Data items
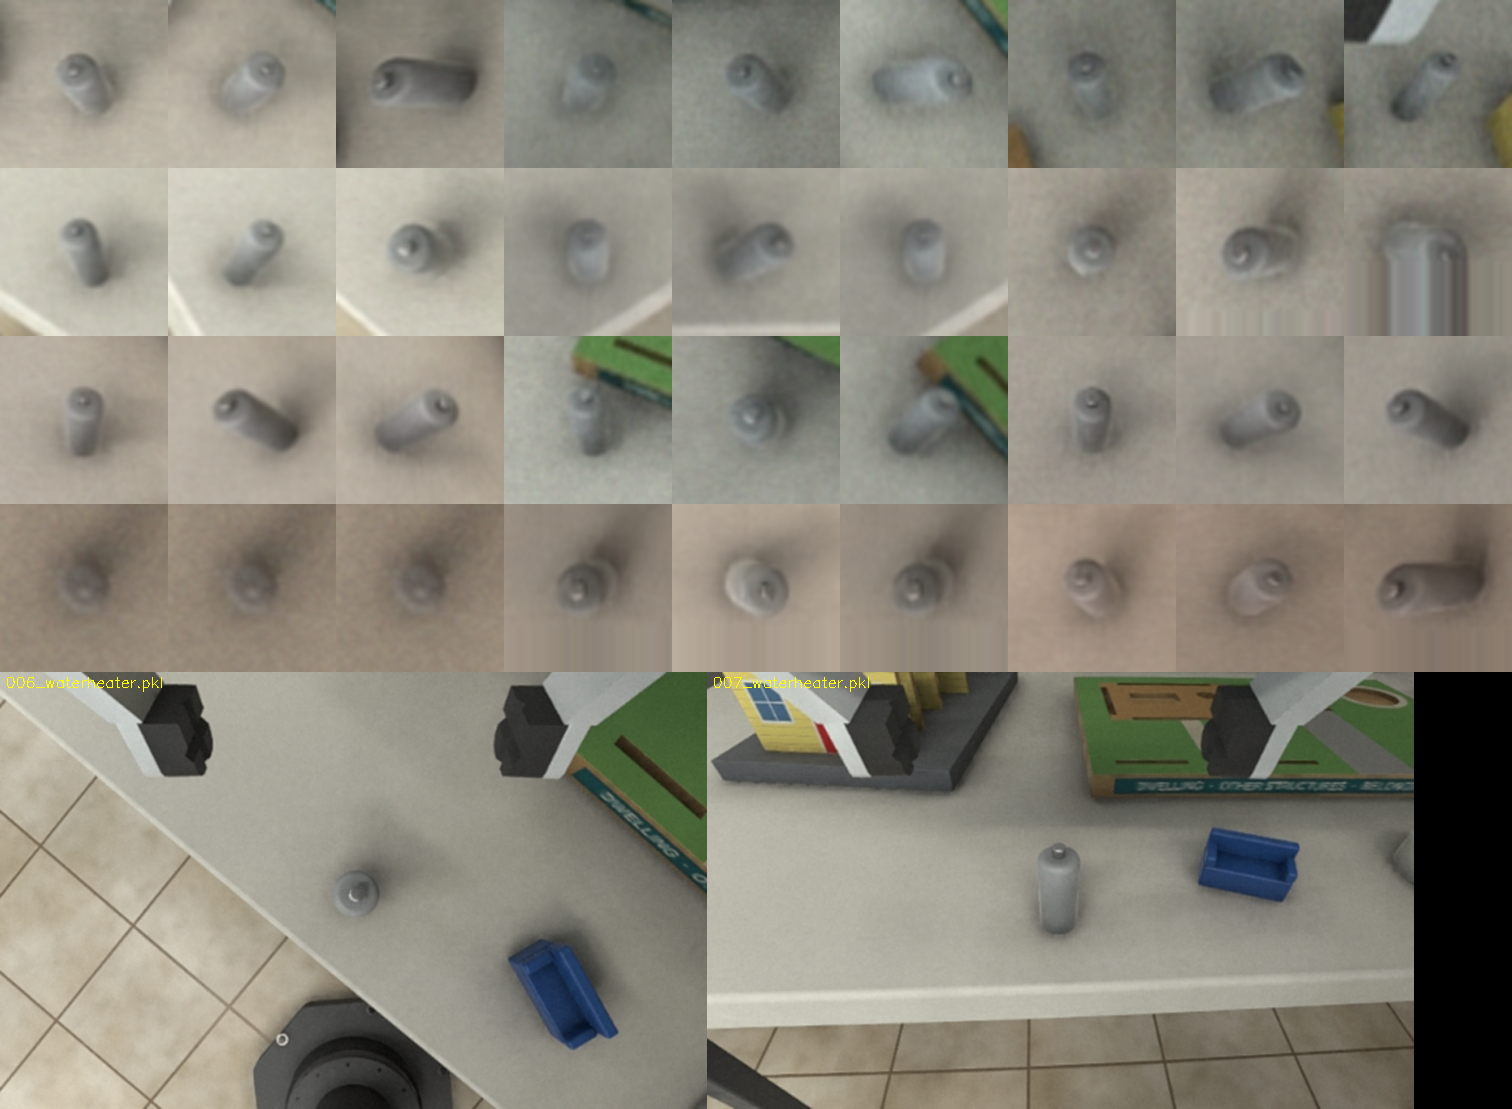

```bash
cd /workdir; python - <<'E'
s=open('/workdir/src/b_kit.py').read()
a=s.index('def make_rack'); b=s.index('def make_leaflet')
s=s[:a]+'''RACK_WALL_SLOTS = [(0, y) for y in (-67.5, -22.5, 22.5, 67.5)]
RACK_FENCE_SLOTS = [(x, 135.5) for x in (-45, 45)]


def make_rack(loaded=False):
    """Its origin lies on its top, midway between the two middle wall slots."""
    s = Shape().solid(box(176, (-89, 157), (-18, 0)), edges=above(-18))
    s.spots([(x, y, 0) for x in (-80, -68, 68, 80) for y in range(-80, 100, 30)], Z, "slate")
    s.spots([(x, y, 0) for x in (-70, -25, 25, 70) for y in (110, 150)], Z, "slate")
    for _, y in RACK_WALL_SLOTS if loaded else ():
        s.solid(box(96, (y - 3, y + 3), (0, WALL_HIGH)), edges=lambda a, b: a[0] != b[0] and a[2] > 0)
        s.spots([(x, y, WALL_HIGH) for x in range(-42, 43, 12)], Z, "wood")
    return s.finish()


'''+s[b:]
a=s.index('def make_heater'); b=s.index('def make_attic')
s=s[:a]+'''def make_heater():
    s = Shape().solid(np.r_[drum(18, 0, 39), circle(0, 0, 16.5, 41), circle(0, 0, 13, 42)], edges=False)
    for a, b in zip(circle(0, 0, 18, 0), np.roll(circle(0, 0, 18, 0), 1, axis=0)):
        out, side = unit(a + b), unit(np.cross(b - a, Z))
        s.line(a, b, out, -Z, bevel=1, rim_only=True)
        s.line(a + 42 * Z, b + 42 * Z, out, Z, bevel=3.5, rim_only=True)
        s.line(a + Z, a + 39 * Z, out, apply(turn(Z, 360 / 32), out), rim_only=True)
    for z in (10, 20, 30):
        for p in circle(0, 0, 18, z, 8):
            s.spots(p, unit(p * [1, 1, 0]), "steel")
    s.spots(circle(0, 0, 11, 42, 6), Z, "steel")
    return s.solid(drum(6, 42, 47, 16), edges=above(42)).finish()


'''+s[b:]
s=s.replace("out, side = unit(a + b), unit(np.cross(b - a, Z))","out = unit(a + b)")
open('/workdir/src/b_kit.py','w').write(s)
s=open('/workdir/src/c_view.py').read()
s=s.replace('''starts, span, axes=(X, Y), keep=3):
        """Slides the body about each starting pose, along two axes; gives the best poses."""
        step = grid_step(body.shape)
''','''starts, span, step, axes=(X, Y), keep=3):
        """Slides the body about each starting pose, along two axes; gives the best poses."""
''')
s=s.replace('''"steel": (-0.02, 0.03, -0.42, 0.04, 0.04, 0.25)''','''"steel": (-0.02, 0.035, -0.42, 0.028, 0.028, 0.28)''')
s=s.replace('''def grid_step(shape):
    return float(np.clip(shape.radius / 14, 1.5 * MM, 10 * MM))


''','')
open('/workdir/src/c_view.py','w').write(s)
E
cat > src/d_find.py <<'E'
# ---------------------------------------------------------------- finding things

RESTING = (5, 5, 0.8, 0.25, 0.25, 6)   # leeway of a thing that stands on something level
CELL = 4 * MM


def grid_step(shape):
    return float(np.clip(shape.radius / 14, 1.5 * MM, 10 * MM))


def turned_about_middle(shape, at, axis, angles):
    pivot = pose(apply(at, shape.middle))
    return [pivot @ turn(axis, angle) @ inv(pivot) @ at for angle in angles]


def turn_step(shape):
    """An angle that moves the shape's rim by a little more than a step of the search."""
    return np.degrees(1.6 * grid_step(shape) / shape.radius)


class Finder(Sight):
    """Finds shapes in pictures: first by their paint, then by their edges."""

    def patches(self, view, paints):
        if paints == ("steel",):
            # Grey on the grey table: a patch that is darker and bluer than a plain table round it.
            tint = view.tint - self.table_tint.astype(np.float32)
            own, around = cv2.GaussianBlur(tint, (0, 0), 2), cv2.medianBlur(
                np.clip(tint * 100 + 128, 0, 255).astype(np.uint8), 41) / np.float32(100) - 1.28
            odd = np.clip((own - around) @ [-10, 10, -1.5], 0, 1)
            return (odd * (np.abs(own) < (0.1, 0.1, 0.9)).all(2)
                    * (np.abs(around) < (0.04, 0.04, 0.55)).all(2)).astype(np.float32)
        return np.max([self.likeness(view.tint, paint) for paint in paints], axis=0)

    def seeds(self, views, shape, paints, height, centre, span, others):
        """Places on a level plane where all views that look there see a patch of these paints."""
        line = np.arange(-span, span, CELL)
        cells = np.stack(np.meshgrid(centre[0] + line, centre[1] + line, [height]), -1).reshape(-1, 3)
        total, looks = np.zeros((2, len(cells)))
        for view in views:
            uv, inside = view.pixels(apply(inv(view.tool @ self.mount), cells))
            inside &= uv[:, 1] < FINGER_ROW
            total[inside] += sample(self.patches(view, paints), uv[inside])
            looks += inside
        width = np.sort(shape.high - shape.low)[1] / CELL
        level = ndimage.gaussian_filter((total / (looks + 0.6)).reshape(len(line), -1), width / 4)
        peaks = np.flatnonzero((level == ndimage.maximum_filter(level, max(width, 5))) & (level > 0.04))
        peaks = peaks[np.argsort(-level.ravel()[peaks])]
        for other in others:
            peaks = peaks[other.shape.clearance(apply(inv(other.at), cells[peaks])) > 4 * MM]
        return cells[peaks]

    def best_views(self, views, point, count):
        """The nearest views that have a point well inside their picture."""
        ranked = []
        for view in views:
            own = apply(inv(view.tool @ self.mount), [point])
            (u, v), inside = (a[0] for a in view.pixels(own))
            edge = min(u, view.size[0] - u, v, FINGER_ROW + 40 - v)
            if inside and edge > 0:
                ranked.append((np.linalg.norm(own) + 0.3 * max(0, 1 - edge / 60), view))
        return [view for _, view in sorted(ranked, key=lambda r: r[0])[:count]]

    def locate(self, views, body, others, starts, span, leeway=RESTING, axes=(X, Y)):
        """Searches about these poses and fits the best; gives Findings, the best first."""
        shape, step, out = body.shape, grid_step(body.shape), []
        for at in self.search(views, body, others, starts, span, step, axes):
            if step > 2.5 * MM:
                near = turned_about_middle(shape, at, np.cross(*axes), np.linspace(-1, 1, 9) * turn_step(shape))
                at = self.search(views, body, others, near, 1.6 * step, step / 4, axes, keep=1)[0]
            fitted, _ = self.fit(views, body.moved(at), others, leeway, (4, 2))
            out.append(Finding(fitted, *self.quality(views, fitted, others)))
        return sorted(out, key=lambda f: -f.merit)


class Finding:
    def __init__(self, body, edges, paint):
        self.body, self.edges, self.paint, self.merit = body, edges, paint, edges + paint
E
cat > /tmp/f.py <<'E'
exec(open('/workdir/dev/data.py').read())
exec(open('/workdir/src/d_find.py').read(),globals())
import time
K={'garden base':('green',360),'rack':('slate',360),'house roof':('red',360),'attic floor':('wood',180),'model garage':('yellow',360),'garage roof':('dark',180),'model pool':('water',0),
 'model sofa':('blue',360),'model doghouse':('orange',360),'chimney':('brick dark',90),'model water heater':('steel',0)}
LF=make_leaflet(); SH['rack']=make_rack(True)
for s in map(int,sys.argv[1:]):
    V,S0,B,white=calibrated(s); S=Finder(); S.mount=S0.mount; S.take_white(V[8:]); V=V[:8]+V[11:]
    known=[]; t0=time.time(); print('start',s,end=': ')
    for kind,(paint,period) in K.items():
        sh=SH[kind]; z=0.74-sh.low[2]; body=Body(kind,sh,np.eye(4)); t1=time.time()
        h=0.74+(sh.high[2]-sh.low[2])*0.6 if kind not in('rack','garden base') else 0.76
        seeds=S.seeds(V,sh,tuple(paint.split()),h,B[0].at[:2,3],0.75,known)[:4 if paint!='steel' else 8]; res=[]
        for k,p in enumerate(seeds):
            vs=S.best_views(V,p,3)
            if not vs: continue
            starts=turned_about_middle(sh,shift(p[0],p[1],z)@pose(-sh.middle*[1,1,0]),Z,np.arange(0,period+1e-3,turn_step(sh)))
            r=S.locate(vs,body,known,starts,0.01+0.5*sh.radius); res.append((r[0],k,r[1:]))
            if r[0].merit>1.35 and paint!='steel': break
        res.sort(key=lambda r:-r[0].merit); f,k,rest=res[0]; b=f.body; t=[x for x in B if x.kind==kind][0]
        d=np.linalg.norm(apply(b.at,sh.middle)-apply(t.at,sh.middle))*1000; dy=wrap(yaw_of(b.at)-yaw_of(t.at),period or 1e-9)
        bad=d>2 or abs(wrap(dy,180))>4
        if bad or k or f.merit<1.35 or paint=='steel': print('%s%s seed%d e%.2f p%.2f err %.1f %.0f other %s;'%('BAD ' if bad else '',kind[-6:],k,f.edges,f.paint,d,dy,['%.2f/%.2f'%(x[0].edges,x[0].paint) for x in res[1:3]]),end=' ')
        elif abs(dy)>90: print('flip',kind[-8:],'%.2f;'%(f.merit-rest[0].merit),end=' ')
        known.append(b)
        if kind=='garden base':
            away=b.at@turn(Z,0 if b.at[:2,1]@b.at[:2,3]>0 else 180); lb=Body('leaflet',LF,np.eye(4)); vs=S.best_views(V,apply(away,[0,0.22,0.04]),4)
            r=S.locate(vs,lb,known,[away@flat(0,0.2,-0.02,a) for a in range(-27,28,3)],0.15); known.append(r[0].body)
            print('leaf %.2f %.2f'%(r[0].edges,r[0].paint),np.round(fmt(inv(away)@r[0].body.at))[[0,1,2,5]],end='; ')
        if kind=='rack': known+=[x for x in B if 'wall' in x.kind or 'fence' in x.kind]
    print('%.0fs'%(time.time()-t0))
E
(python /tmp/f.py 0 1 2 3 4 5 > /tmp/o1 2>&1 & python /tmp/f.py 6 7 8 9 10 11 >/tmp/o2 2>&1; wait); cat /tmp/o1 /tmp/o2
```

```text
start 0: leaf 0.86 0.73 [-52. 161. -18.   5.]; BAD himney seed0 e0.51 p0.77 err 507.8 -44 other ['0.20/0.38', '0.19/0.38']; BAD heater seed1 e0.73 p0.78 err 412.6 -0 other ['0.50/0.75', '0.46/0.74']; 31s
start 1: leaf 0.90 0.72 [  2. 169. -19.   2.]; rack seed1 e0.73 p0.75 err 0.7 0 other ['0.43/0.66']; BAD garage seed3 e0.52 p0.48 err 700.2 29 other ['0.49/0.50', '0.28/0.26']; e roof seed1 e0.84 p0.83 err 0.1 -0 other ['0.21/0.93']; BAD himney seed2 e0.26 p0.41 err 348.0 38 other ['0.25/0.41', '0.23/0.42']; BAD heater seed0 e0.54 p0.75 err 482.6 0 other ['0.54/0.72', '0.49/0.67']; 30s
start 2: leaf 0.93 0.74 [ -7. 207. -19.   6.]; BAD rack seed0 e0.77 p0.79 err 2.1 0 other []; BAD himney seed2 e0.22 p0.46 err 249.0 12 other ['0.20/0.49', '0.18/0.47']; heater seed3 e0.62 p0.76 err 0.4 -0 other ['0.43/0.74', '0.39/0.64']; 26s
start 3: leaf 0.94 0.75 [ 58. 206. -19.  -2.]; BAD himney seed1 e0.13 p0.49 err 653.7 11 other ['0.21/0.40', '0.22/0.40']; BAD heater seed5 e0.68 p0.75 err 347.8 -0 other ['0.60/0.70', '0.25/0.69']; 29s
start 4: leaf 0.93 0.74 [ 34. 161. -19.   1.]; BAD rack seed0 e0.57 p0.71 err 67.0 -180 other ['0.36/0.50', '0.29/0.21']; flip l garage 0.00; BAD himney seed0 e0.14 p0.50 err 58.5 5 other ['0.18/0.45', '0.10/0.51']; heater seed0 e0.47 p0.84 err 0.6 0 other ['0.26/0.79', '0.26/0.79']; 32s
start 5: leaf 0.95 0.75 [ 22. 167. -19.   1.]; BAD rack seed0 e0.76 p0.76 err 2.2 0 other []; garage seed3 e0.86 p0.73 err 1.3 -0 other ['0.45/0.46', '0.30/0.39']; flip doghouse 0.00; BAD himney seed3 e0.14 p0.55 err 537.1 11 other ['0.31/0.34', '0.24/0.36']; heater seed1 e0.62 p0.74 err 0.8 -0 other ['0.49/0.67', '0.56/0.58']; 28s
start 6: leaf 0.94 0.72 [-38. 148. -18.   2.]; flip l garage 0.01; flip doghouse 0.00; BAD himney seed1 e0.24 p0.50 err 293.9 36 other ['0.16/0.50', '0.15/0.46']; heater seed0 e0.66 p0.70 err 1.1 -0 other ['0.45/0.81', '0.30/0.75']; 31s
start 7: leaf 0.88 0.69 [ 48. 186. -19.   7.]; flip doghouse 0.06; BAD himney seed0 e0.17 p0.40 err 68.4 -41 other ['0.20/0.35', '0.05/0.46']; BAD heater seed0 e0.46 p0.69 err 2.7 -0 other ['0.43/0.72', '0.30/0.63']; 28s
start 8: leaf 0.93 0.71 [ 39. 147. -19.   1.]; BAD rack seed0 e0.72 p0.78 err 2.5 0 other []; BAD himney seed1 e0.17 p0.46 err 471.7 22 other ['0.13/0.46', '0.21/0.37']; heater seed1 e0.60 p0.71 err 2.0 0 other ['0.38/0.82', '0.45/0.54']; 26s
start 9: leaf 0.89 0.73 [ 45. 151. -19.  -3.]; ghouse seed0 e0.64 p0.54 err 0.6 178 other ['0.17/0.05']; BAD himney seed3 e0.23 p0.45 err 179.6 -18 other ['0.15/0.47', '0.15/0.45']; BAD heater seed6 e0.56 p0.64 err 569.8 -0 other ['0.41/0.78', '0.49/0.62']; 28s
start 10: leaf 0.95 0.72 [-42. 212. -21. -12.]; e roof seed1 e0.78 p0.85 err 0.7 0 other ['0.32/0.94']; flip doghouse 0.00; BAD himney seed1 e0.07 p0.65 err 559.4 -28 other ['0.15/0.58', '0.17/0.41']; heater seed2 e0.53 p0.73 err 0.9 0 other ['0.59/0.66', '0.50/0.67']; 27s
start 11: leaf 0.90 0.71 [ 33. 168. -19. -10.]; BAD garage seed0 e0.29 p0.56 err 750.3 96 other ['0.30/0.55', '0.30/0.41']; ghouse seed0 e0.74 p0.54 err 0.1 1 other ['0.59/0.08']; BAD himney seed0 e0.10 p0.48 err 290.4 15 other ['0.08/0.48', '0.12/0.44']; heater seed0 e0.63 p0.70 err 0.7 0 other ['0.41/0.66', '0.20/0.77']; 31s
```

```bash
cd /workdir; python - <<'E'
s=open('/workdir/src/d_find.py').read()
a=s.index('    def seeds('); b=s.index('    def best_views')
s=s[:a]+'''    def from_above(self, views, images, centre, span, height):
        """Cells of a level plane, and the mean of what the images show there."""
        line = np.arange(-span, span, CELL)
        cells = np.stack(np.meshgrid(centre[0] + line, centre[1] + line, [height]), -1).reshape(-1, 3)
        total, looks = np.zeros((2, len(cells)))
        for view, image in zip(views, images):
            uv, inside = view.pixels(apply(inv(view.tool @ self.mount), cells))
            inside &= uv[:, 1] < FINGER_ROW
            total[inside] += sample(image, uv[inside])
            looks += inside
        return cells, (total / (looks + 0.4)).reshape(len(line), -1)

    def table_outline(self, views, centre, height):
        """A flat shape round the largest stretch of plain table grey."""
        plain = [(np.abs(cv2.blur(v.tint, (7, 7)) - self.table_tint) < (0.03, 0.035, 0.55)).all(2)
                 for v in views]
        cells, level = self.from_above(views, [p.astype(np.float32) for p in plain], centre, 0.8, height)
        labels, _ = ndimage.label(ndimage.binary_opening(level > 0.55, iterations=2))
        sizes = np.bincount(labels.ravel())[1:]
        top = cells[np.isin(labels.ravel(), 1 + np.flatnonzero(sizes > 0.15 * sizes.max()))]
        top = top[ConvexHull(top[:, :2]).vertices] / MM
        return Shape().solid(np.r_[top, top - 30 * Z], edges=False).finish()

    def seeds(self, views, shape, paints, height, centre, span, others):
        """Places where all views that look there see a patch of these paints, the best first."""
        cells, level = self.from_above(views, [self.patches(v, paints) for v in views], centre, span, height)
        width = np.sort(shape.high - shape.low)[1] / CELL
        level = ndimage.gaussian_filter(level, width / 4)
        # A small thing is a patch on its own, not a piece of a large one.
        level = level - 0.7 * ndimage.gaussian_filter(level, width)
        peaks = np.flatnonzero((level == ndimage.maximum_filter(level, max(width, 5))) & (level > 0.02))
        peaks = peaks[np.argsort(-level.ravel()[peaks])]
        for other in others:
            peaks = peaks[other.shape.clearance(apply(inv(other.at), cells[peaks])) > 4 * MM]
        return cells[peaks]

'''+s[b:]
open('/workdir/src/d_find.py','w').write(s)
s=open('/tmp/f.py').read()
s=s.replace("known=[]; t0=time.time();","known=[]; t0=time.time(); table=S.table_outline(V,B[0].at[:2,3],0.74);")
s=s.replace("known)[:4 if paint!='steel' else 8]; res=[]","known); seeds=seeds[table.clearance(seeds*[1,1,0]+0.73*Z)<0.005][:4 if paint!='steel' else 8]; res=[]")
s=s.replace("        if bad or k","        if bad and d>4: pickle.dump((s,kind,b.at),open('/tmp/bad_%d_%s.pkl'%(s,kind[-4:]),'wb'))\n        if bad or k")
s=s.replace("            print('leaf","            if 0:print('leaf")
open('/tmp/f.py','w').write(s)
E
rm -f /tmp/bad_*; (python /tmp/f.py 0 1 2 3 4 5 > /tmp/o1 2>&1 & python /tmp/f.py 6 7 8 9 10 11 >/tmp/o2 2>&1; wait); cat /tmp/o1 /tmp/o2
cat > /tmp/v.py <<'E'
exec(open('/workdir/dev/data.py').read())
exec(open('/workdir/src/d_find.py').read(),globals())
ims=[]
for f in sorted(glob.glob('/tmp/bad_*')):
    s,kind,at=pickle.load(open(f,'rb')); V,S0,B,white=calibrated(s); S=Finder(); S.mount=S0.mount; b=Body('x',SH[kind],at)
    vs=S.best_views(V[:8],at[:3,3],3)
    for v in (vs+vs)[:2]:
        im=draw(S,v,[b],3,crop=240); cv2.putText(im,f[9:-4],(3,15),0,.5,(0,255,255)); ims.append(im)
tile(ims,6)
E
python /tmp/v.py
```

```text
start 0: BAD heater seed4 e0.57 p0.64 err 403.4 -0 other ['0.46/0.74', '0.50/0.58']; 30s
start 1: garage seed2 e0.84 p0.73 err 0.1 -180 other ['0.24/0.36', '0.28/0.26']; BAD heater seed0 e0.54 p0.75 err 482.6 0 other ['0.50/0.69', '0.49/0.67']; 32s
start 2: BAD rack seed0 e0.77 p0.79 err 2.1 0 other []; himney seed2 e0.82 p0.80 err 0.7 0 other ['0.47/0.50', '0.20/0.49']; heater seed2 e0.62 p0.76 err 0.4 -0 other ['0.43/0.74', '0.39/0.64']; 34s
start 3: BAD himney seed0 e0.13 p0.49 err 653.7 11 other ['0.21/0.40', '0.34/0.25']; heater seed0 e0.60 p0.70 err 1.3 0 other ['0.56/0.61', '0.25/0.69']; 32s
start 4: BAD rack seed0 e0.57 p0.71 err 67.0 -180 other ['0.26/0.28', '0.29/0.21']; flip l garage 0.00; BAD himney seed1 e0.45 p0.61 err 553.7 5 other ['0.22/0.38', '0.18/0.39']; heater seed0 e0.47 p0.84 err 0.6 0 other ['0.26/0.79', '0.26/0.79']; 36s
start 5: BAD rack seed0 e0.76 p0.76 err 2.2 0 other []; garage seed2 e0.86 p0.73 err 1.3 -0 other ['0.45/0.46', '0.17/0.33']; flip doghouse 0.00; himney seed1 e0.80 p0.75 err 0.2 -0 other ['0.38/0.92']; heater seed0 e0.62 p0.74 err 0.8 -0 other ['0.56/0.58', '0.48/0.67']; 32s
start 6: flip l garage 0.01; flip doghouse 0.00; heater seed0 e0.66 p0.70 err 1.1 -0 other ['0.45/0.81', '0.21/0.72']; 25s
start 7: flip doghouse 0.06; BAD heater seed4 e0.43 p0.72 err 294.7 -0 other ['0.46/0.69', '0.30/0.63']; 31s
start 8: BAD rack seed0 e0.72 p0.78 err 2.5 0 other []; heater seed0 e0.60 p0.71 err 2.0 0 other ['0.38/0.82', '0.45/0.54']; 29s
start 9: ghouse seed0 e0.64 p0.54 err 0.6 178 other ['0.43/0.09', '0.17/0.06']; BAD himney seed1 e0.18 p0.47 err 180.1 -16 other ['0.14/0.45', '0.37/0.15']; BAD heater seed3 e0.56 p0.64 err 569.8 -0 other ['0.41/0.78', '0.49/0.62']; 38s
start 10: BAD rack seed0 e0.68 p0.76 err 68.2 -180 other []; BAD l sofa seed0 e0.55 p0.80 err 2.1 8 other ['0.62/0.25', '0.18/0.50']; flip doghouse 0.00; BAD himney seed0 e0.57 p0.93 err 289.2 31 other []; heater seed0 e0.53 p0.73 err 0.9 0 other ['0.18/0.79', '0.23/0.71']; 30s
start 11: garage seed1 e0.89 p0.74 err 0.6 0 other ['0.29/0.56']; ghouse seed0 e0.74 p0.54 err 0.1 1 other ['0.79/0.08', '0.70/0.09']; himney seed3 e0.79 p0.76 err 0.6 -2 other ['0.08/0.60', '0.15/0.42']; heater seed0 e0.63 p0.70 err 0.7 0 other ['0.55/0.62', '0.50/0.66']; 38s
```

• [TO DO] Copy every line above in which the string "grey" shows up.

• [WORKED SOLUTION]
            # Grey on the grey table: a patch that is darker and bluer than a plain table round it.
        """A flat shape round the largest stretch of plain table grey."""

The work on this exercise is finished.